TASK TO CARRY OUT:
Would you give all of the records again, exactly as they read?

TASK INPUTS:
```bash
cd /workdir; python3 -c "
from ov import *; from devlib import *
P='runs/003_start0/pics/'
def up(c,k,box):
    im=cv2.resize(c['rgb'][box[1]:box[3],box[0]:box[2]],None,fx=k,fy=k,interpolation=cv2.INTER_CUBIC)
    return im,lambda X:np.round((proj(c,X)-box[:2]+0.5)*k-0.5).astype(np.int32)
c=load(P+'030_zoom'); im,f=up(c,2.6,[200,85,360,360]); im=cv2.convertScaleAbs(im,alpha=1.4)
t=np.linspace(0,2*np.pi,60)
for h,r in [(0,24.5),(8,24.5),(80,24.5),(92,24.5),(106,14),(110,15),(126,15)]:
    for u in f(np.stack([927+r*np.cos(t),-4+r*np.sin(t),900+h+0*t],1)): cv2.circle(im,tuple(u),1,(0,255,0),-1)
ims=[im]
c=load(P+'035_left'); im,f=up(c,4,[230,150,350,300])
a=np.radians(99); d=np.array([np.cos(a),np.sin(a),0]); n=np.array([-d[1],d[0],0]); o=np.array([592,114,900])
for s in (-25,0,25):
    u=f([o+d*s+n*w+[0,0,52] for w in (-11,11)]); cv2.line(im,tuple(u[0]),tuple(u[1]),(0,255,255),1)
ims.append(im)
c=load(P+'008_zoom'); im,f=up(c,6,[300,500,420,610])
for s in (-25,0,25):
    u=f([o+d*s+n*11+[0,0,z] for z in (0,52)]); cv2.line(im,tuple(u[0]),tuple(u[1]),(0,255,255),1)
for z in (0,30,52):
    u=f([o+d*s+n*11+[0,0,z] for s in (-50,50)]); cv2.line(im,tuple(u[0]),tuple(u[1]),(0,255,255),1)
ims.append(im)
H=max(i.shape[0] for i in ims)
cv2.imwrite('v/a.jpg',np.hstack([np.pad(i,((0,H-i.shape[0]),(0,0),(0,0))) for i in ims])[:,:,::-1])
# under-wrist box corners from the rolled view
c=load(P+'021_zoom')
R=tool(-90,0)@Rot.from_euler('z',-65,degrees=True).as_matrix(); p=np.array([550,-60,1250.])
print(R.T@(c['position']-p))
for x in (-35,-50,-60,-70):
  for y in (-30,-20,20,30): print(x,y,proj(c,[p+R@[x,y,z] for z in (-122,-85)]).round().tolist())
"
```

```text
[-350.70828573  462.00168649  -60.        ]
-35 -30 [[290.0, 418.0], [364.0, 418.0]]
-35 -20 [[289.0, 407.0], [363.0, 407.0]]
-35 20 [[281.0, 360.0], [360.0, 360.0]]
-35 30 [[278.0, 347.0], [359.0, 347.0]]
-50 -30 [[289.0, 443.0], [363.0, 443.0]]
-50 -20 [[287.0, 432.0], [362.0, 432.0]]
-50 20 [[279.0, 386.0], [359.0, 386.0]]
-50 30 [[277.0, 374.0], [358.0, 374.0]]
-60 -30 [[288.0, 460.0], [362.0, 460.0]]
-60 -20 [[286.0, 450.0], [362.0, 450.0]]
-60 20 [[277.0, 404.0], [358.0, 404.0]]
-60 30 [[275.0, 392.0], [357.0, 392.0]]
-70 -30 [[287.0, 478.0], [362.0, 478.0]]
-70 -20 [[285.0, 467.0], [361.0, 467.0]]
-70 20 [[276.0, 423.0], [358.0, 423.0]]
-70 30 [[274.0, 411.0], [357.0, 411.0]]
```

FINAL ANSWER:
```bash
cd /workdir; python3 -c "
from ov import *; from devlib import *
P='runs/003_start0/pics/'
def up(c,k,box):
    im=cv2.resize(c['rgb'][box[1]:box[3],box[0]:box[2]],None,fx=k,fy=k,interpolation=cv2.INTER_CUBIC)
    return im,lambda X:np.round((proj(c,X)-box[:2]+0.5)*k-0.5).astype(np.int32)
c=load(P+'030_zoom'); im,f=up(c,2.6,[200,85,360,360]); im=cv2.convertScaleAbs(im,alpha=1.4)
t=np.linspace(0,2*np.pi,60)
for h,r in [(0,24.5),(8,24.5),(80,24.5),(92,24.5),(106,14),(110,15),(126,15)]:
    for u in f(np.stack([927+r*np.cos(t),-4+r*np.sin(t),900+h+0*t],1)): cv2.circle(im,tuple(u),1,(0,255,0),-1)
ims=[im]
c=load(P+'035_left'); im,f=up(c,4,[230,150,350,300])
a=np.radians(99); d=np.array([np.cos(a),np.sin(a),0]); n=np.array([-d[1],d[0],0]); o=np.array([592,114,900])
for s in (-25,0,25):
    u=f([o+d*s+n*w+[0,0,52] for w in (-11,11)]); cv2.line(im,tuple(u[0]),tuple(u[1]),(0,255,255),1)
ims.append(im)
c=load(P+'008_zoom'); im,f=up(c,6,[300,500,420,610])
for s in (-25,0,25):
    u=f([o+d*s+n*11+[0,0,z] for z in (0,52)]); cv2.line(im,tuple(u[0]),tuple(u[1]),(0,255,255),1)
for z in (0,30,52):
    u=f([o+d*s+n*11+[0,0,z] for s in (-50,50)]); cv2.line(im,tuple(u[0]),tuple(u[1]),(0,255,255),1)
ims.append(im)
H=max(i.shape[0] for i in ims)
cv2.imwrite('v/a.jpg',np.hstack([np.pad(i,((0,H-i.shape[0]),(0,0),(0,0))) for i in ims])[:,:,::-1])
# under-wrist box corners from the rolled view
c=load(P+'021_zoom')
R=tool(-90,0)@Rot.from_euler('z',-65,degrees=True).as_matrix(); p=np.array([550,-60,1250.])
print(R.T@(c['position']-p))
for x in (-35,-50,-60,-70):
  for y in (-30,-20,20,30): print(x,y,proj(c,[p+R@[x,y,z] for z in (-122,-85)]).round().tolist())
"
```

```text
[-350.70828573  462.00168649  -60.        ]
-35 -30 [[290.0, 418.0], [364.0, 418.0]]
-35 -20 [[289.0, 407.0], [363.0, 407.0]]
-35 20 [[281.0, 360.0], [360.0, 360.0]]
-35 30 [[278.0, 347.0], [359.0, 347.0]]
-50 -30 [[289.0, 443.0], [363.0, 443.0]]
-50 -20 [[287.0, 432.0], [362.0, 432.0]]
-50 20 [[279.0, 386.0], [359.0, 386.0]]
-50 30 [[277.0, 374.0], [358.0, 374.0]]
-60 -30 [[288.0, 460.0], [362.0, 460.0]]
-60 -20 [[286.0, 450.0], [362.0, 450.0]]
-60 20 [[277.0, 404.0], [358.0, 404.0]]
-60 30 [[275.0, 392.0], [357.0, 392.0]]
-70 -30 [[287.0, 478.0], [362.0, 478.0]]
-70 -20 [[285.0, 467.0], [361.0, 467.0]]
-70 20 [[276.0, 423.0], [358.0, 423.0]]
-70 30 [[274.0, 411.0], [357.0, 411.0]]
```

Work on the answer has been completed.